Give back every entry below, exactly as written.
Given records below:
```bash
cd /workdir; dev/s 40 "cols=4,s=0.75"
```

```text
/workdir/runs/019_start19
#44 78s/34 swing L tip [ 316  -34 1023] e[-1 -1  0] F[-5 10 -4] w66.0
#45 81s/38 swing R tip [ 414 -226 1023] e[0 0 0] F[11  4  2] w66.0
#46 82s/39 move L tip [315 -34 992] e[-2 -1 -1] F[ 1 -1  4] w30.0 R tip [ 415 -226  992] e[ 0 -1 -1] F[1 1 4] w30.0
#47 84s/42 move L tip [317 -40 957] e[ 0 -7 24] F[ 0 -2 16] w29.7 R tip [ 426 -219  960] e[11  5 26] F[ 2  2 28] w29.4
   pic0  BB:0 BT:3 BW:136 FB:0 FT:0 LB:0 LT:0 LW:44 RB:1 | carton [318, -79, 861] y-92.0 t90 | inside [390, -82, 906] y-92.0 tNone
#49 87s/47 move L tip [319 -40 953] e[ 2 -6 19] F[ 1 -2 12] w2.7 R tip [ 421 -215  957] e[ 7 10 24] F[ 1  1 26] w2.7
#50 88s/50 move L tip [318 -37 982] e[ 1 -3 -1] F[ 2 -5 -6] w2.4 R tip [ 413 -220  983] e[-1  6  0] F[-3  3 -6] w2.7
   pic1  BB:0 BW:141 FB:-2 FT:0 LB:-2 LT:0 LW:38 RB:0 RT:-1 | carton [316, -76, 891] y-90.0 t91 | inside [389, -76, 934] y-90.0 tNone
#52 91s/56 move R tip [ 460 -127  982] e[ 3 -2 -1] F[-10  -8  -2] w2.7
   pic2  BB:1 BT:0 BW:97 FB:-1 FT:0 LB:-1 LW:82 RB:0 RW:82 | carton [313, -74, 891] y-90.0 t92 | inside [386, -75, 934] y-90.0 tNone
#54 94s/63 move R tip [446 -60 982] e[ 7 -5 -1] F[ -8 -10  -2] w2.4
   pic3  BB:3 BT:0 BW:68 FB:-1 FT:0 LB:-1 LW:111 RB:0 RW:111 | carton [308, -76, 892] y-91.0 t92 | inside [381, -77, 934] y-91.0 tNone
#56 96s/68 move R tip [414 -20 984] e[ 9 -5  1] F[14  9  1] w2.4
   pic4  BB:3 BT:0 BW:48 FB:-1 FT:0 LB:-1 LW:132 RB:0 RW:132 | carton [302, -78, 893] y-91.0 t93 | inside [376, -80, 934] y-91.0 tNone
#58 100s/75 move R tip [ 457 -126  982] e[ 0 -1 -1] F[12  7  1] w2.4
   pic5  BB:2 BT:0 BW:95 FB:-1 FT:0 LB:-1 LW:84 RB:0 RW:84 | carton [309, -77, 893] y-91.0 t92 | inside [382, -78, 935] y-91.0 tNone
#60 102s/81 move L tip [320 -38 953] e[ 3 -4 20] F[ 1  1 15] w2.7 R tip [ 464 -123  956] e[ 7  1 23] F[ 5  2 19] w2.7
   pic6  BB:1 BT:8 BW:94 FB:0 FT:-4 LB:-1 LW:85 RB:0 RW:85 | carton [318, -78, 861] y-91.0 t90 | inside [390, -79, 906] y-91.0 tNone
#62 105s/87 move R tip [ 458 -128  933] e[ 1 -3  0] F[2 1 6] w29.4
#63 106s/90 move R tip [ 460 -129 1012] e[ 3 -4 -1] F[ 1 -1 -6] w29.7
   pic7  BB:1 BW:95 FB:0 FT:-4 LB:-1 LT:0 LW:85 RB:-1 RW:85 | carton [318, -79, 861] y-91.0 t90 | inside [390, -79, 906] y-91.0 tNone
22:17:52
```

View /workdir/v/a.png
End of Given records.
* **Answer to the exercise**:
```bash
cd /workdir; dev/s 40 "cols=4,s=0.75"
```

```text
/workdir/runs/019_start19
#44 78s/34 swing L tip [ 316  -34 1023] e[-1 -1  0] F[-5 10 -4] w66.0
#45 81s/38 swing R tip [ 414 -226 1023] e[0 0 0] F[11  4  2] w66.0
#46 82s/39 move L tip [315 -34 992] e[-2 -1 -1] F[ 1 -1  4] w30.0 R tip [ 415 -226  992] e[ 0 -1 -1] F[1 1 4] w30.0
#47 84s/42 move L tip [317 -40 957] e[ 0 -7 24] F[ 0 -2 16] w29.7 R tip [ 426 -219  960] e[11  5 26] F[ 2  2 28] w29.4
   pic0  BB:0 BT:3 BW:136 FB:0 FT:0 LB:0 LT:0 LW:44 RB:1 | carton [318, -79, 861] y-92.0 t90 | inside [390, -82, 906] y-92.0 tNone
#49 87s/47 move L tip [319 -40 953] e[ 2 -6 19] F[ 1 -2 12] w2.7 R tip [ 421 -215  957] e[ 7 10 24] F[ 1  1 26] w2.7
#50 88s/50 move L tip [318 -37 982] e[ 1 -3 -1] F[ 2 -5 -6] w2.4 R tip [ 413 -220  983] e[-1  6  0] F[-3  3 -6] w2.7
   pic1  BB:0 BW:141 FB:-2 FT:0 LB:-2 LT:0 LW:38 RB:0 RT:-1 | carton [316, -76, 891] y-90.0 t91 | inside [389, -76, 934] y-90.0 tNone
#52 91s/56 move R tip [ 460 -127  982] e[ 3 -2 -1] F[-10  -8  -2] w2.7
   pic2  BB:1 BT:0 BW:97 FB:-1 FT:0 LB:-1 LW:82 RB:0 RW:82 | carton [313, -74, 891] y-90.0 t92 | inside [386, -75, 934] y-90.0 tNone
#54 94s/63 move R tip [446 -60 982] e[ 7 -5 -1] F[ -8 -10  -2] w2.4
   pic3  BB:3 BT:0 BW:68 FB:-1 FT:0 LB:-1 LW:111 RB:0 RW:111 | carton [308, -76, 892] y-91.0 t92 | inside [381, -77, 934] y-91.0 tNone
#56 96s/68 move R tip [414 -20 984] e[ 9 -5  1] F[14  9  1] w2.4
   pic4  BB:3 BT:0 BW:48 FB:-1 FT:0 LB:-1 LW:132 RB:0 RW:132 | carton [302, -78, 893] y-91.0 t93 | inside [376, -80, 934] y-91.0 tNone
#58 100s/75 move R tip [ 457 -126  982] e[ 0 -1 -1] F[12  7  1] w2.4
   pic5  BB:2 BT:0 BW:95 FB:-1 FT:0 LB:-1 LW:84 RB:0 RW:84 | carton [309, -77, 893] y-91.0 t92 | inside [382, -78, 935] y-91.0 tNone
#60 102s/81 move L tip [320 -38 953] e[ 3 -4 20] F[ 1  1 15] w2.7 R tip [ 464 -123  956] e[ 7  1 23] F[ 5  2 19] w2.7
   pic6  BB:1 BT:8 BW:94 FB:0 FT:-4 LB:-1 LW:85 RB:0 RW:85 | carton [318, -78, 861] y-91.0 t90 | inside [390, -79, 906] y-91.0 tNone
#62 105s/87 move R tip [ 458 -128  933] e[ 1 -3  0] F[2 1 6] w29.4
#63 106s/90 move R tip [ 460 -129 1012] e[ 3 -4 -1] F[ 1 -1 -6] w29.7
   pic7  BB:1 BW:95 FB:0 FT:-4 LB:-1 LT:0 LW:85 RB:-1 RW:85 | carton [318, -79, 861] y-91.0 t90 | inside [390, -79, 906] y-91.0 tNone
22:17:52
```

View /workdir/v/a.png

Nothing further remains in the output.